Evet, Baykal'ın konuşmaları ve davranışları kimilerine göre çok şaşırtıcıydı. Öyle ki kimi partililer CHP'nin laikliğe sırt çevirdiğini, AKP taklitçiliğine soyunduğunu söylemeye başladılar. Ama başkaları için Baykal'ın yeni girişimi hiç de şaşırtıcı değildi. Bu konuda en veciz hatırlatmayı "CHP'de her seçim öncesi yeni bir paket açılıyor" başlıklı haberi ile Habib Güler yaptı: CHP 1999 genel seçimleri öncesinde SHP'nin 1989 tarihli Kürt raporunu yenilemiş, 2002 genel seçimleri öncesinde CHP'nin solculuğunun Anadolu'nun değerleri çerçevesinde şekilleneceğini açıklamış ("Anadolu Solu"), 2007 genel seçimleri öncesinde başörtüsü dağıtmış, parti afişlerinde başörtülü kadınlara yer vermişti. (Zaman, 25 Kasım)
2004'ten bu yana tek parti dönemi CHP'sinin politikalarını izleme eğilimini gösteren Baykal ve kliğinin tutumunda dürüstlük ve tutarlılık aramanın beyhude olduğu muhakkak. 2004 yerel seçimleri öncesinde Baykal şöyle demişti: "CHP bir piyasa partisi değildir... Biz doğru bildiklerimizi söyleriz. Eğer halkımız bize oy verirse, ne ala; vermezse ona da saygı duyarız." (2 Mart 2004) Baykal'ın bu konuda dahi fikir değiştirdiği, artık kendini seçmene beğendirmeye çalışan bir "piyasa partisi" olmaya soyunduğu anlaşılıyor.
AKP ve MHP'de "Alevi açılımları"nın da işaret ettiği üzere, seçimlere gidilirken siyasi partilerin toplumun taleplerine cevap verebilme yarışına girmeleri, kuşku yok ki, Türkiye'de demokrasinin (az veya çok) işlediğinin bir göstergesi.

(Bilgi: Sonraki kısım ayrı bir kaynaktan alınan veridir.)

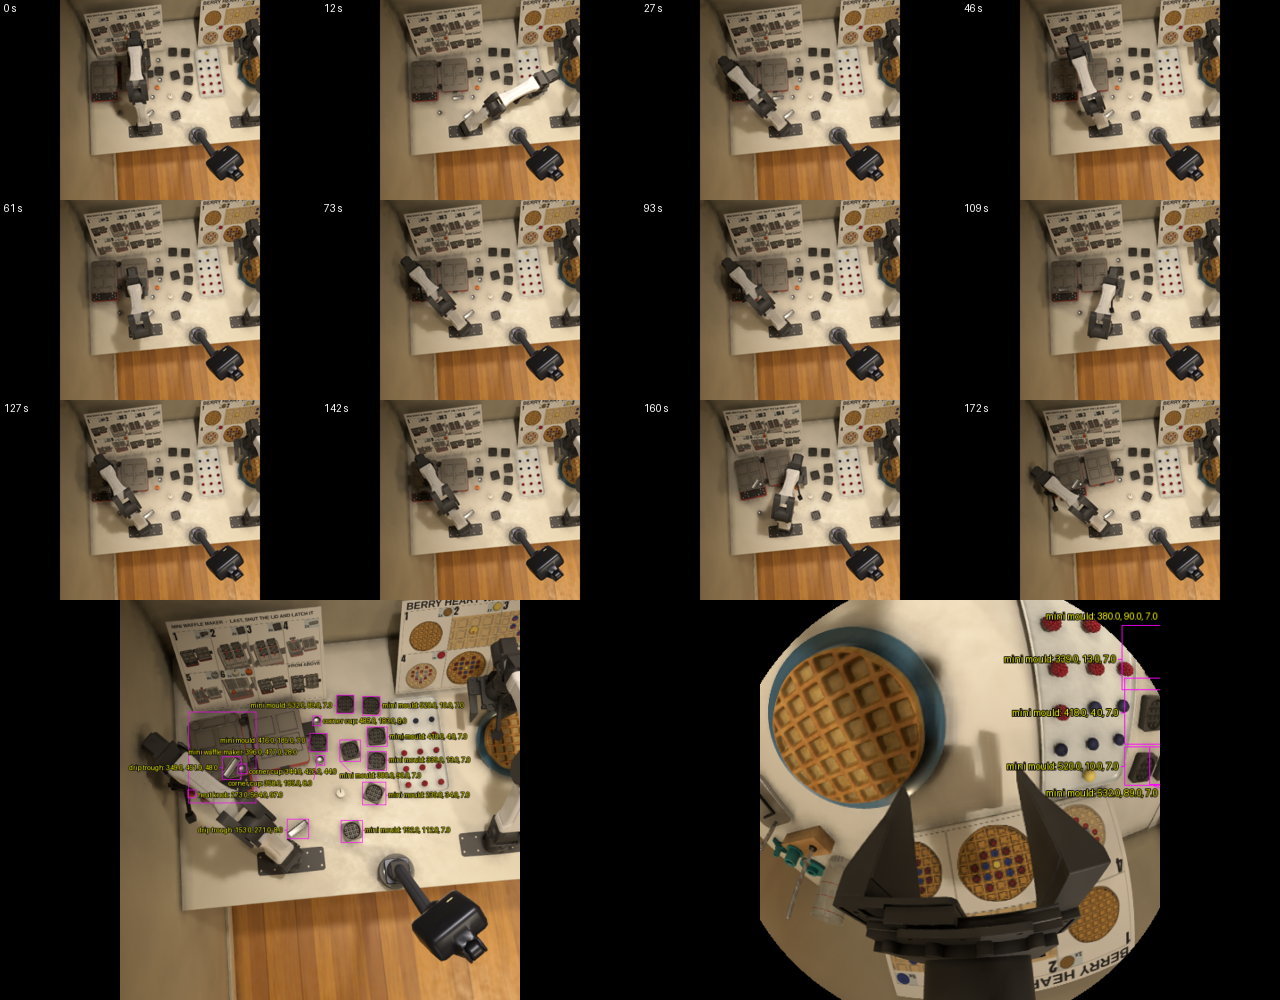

Demokrasi açısından endişe verici olan ise, temsil ettikleri fikir ve çözümlerde dürüst ve tutarlı olmayan politikacılara güvenin ciddi olarak sarsılmış olması.
Yine de Baykal'ın "çarşaf açılımı"nın başörtüsü sorununun halli yoluna girildiği umudunu uyandırdığına kuşku yok. Bunun içindir ki Başbakan Tayyip Erdoğan bu açılıma tam destek verdi ve karşılaşacağı muhalefete karşı Baykal'a şu tavsiyede bulundu: "Sayın genel başkan dik durmalı, boyun eğmemeli... Bu duruş böyle devam ederse, inanın ülkenin birçok sorunu da çok daha çabuk çözülür..." Ve ekledi: "Siyasetin temeli, tutarlı olmaktır. Bunu çok açık ve net söylemek zorundayım. Dürüst olmaktır, uzun soluklu olarak aynı çizgide yürüyebilmektir."
Sayın Başbakan'ın bu tavsiyeye kendisinin de uymasının beklendiğini eklemeye bilmem gerek var mı?